Software integrado o aplicaciones específicas

Software

Muchas veces nos encontramos ante una variedad de términos para definir el software que se suelen usar en las empresas.

En primer lugar habría que definir el concepto ERP. Significa sistema de planificación de recursos empresariales (Enterprise Resource Planning), más concretamente, es un paquete de software que permite la gestión integral de los procesos de la empresa. Está compuesto por un conjunto de módulos compatibles entre sí y conectados  a una misma base de datos. Los módulos típicos de un ERP pueden ser:

  • Compras
  • Ventas
  • Facturación
  • Contabilidad
  • Recursos humanos
  • Almacén

Los ERPs suelen permitir modificaciones o adaptaciones, en mayor o menor medida, para la empresa que lo va a usar. Esto se conoce como vertical.

La ventaja de un ERP es que pretende integrar todos los procesos de la empresa. Por ejemplo: un pedido de material de oficina genera una factura de compra, que a su vez genera un apunte contable, etc. En este caso se comunican los módulos de Compras, Facturación y Contabilidad.

En contraposición a la idea de ERP, nos encontraríamos un conjunto de programas con objetivos específicos, que acceden a diferentes bases de datos, probablemente desarrollados con tecnologías diferentes y que no se comunican entre ellos o lo hacen de manera no automatizada. Es muy común ver en pequeñas empresas como hay una herramienta para hacer la facturación y la contabilidad, otra para llevar la gestión de pedidos, otra para el control horario de los empleados, etc.

Por tanto, se plantea la pregunta ¿cuál es la mejor opción? Ni la una ni la otra. Optar por tratar de plasmar todas las áreas de la empresa en un ERP, presuponiendo que todos los módulos van encajar a la perfección en las necesidades de la empresa es un error, aun habiendo ERPs con gran capacidad de adaptación en el mercado. He aquí algunos inconvenientes típicos si usamos un ERP para todo:

  • No nos permite desarrollar una aplicación móvil que se conecte a la base de datos y trabajar desde fuera de la oficina.
  • No es posible crear un acceso web para que los clientes hagan ciertas gestiones o usa una tecnología web que en breve dejará de recibir soporte.
  • Necesitamos un módulo tan complejo que el ERP no es lo suficientemente flexible para obtener todas las funcionalidades que necesitamos.

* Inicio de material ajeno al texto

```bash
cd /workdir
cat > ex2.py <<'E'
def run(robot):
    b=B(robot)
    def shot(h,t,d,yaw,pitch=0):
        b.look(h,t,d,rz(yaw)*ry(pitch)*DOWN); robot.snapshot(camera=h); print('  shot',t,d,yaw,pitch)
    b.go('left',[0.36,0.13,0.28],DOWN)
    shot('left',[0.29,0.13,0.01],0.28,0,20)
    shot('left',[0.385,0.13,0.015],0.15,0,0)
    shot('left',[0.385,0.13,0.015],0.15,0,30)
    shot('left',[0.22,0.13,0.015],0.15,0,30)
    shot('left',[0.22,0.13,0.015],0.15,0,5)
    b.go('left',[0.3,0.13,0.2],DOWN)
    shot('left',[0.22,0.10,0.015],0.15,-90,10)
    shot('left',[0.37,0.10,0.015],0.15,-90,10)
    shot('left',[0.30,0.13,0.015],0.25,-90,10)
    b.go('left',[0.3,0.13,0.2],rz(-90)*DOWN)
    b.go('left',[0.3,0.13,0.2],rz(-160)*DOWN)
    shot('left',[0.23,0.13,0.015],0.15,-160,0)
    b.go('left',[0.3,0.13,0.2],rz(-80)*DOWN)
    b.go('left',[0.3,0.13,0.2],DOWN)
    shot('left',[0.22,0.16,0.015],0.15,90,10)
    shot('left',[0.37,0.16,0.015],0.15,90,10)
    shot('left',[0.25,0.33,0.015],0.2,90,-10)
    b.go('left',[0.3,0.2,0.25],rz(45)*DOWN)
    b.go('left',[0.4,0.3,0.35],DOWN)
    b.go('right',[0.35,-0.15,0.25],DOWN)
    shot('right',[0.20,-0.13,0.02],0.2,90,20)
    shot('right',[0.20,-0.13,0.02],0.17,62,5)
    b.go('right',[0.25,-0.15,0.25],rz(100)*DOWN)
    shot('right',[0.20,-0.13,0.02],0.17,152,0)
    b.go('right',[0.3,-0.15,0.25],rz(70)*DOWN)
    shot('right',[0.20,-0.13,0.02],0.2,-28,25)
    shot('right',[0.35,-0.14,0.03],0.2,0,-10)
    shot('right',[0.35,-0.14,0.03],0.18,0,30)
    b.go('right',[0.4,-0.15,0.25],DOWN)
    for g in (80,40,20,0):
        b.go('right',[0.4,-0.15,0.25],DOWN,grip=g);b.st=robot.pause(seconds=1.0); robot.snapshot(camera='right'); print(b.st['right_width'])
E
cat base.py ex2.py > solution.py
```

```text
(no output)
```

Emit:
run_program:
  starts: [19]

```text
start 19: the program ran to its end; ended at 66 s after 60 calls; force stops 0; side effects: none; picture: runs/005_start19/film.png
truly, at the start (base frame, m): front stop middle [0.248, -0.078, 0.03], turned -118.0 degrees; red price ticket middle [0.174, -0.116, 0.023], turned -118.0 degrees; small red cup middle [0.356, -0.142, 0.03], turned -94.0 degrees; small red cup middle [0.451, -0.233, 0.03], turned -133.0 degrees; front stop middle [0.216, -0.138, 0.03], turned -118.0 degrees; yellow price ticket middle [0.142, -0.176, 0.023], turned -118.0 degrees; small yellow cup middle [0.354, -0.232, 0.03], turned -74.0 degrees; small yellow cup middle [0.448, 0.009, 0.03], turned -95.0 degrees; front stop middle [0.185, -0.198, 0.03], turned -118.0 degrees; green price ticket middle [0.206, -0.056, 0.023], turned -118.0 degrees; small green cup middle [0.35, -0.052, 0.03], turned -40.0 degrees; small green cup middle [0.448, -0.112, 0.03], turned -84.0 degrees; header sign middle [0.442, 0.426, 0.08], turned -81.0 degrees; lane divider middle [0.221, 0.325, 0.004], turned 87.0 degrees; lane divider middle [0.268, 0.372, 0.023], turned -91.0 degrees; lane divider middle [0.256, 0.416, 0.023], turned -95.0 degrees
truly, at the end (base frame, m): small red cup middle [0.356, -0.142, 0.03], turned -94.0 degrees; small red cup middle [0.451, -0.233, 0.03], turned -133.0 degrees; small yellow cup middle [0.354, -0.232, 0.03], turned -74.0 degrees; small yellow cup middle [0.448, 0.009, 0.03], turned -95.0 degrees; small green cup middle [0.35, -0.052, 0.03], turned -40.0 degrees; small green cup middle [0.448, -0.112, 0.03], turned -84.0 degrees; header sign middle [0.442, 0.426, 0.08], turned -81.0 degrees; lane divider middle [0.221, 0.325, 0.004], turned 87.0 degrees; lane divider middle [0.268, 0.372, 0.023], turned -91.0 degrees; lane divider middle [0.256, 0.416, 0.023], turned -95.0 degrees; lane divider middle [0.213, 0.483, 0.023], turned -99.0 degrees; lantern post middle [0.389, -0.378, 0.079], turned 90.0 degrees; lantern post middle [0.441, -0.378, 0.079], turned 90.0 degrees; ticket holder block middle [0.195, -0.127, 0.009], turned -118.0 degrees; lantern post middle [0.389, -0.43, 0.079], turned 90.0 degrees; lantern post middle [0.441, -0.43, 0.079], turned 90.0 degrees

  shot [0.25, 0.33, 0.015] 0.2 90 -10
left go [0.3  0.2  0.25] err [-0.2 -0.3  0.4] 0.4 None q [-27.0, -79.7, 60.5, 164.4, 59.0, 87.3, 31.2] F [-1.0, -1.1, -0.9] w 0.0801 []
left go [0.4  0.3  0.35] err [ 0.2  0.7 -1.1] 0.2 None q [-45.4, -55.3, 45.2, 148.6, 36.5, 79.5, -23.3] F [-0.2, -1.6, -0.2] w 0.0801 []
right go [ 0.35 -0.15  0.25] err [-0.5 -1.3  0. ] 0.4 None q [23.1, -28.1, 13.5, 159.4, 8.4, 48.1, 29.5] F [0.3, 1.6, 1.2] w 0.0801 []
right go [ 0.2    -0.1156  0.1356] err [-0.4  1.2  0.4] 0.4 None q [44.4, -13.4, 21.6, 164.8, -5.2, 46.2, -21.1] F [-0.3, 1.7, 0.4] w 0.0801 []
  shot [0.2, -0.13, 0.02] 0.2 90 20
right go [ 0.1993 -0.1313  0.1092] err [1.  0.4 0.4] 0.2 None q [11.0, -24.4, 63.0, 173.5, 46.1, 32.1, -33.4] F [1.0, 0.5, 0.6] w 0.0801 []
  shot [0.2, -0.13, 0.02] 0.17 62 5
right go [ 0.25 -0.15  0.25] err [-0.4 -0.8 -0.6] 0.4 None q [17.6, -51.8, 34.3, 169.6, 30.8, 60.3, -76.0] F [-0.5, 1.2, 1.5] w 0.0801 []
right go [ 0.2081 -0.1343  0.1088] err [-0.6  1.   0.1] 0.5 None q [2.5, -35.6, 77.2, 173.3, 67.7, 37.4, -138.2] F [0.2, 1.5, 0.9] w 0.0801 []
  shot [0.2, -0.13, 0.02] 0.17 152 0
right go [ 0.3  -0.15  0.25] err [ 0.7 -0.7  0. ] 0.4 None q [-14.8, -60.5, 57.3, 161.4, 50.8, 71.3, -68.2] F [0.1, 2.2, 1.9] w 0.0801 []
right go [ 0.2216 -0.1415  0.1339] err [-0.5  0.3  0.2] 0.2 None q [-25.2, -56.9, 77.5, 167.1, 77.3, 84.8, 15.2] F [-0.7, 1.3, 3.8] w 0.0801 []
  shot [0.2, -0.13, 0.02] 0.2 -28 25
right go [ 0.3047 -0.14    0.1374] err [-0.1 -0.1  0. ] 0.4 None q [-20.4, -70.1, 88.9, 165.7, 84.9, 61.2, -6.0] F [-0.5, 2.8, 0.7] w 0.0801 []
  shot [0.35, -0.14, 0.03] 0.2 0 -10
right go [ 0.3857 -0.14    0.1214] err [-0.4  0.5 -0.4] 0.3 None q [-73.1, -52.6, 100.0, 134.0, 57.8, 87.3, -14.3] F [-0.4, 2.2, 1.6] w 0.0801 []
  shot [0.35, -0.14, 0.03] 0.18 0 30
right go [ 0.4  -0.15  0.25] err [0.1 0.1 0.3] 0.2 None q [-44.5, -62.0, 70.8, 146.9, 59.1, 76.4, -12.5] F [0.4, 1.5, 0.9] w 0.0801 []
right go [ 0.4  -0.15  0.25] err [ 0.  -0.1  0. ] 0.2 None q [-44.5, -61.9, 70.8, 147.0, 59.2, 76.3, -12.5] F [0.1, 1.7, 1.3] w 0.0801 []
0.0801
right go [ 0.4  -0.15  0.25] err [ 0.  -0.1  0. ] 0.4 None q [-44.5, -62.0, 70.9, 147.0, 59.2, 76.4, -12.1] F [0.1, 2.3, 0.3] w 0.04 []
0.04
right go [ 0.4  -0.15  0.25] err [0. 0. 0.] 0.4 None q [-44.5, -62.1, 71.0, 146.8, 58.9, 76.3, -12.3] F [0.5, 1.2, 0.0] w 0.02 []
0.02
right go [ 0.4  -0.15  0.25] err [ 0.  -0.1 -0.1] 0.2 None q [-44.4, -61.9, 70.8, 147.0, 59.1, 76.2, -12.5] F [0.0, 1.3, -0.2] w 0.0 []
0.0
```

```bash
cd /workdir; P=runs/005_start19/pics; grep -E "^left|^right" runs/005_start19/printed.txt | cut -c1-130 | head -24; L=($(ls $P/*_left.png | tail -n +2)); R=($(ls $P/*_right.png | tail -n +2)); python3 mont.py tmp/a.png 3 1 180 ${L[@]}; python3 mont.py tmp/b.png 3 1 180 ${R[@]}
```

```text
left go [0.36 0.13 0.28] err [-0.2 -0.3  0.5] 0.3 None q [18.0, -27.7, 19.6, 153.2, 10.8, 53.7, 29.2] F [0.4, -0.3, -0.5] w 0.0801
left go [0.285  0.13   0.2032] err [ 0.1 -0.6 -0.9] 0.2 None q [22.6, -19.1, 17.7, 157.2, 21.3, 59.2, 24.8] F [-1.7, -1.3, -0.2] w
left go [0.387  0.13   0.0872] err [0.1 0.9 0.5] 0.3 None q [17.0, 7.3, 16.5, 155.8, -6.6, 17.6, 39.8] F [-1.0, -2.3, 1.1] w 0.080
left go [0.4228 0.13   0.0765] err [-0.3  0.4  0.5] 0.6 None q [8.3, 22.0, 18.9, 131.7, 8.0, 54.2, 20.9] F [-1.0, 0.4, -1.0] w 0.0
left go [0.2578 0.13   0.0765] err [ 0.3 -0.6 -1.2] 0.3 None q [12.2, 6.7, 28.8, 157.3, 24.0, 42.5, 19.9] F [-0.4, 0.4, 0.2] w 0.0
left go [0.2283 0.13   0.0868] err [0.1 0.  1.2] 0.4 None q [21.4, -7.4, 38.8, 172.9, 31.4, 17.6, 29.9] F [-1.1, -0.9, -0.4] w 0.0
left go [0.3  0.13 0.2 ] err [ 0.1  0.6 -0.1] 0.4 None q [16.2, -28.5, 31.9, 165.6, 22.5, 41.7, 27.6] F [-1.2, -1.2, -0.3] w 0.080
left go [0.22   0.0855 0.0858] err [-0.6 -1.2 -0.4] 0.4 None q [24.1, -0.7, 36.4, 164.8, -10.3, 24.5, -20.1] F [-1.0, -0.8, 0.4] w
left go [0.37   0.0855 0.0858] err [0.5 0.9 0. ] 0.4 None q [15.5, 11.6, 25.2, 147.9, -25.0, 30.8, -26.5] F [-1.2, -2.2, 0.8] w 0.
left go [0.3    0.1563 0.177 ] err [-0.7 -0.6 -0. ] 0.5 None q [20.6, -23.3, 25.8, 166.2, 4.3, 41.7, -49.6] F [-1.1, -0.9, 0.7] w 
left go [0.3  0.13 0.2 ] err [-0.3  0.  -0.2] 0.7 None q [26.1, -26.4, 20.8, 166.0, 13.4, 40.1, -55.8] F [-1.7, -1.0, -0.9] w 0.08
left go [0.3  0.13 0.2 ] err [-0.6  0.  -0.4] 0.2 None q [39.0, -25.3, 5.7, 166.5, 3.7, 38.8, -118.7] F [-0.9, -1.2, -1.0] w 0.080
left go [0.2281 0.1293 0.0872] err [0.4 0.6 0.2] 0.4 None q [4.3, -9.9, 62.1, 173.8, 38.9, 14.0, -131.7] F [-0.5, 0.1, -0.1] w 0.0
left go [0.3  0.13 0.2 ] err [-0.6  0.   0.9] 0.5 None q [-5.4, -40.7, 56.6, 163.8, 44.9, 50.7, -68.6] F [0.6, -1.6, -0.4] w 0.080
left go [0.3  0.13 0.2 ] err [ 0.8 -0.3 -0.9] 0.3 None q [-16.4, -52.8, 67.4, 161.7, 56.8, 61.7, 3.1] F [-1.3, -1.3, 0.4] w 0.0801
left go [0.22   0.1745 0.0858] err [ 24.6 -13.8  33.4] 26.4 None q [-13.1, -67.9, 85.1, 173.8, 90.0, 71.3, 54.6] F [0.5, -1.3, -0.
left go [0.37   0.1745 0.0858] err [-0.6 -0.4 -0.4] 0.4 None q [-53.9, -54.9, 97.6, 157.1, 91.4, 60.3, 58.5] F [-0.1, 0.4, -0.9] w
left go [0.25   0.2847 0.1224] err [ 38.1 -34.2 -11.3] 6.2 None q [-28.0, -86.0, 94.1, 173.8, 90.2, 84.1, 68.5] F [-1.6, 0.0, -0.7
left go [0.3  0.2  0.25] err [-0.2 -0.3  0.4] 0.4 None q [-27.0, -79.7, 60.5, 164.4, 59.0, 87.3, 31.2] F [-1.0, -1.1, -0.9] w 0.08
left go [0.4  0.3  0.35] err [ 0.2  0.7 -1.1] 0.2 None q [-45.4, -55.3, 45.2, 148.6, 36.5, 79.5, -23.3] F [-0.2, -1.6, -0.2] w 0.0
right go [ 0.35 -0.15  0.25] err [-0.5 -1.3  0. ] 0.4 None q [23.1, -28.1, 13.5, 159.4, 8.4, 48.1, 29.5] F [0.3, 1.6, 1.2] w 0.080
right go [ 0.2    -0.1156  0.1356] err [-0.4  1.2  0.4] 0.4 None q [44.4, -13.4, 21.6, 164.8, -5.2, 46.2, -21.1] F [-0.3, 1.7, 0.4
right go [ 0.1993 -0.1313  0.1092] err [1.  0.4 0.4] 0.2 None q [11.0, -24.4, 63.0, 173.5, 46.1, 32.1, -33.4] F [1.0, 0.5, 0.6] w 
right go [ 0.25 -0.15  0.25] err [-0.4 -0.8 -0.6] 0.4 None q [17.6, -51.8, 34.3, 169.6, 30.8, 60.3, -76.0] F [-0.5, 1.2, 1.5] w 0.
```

Debemos buscar la solución que más se adapte a cada departamento. Un software que hace perder una hora de trabajo al día y es usado por ocho personas, le supone un sueldo extra a la empresa. Pero habrá quien piense que sacrificar la integridad es un problema que puede afectar a la productividad, y así es. Por esto necesitamos implantar aquellas herramientas que se adecuen a las necesidades de cada área en cuestión y ofrezcan mecanismos que nos permitan integrarlas con aquello que ya tenemos o tendremos en el futuro.

Además, trabajar con diversas soluciones añade algunas ventajas extra: al no depender de un solo proveedor, podemos reducir los costes puesto que el fabricante no percibe que tengas una dependencia con él. Por otra parte, si en el futuro nos damos cuenta de que nos hemos equivocado con un producto, siempre será más costoso cambiar todo el sistema de gestión de la empresa que cambiar solo una parte.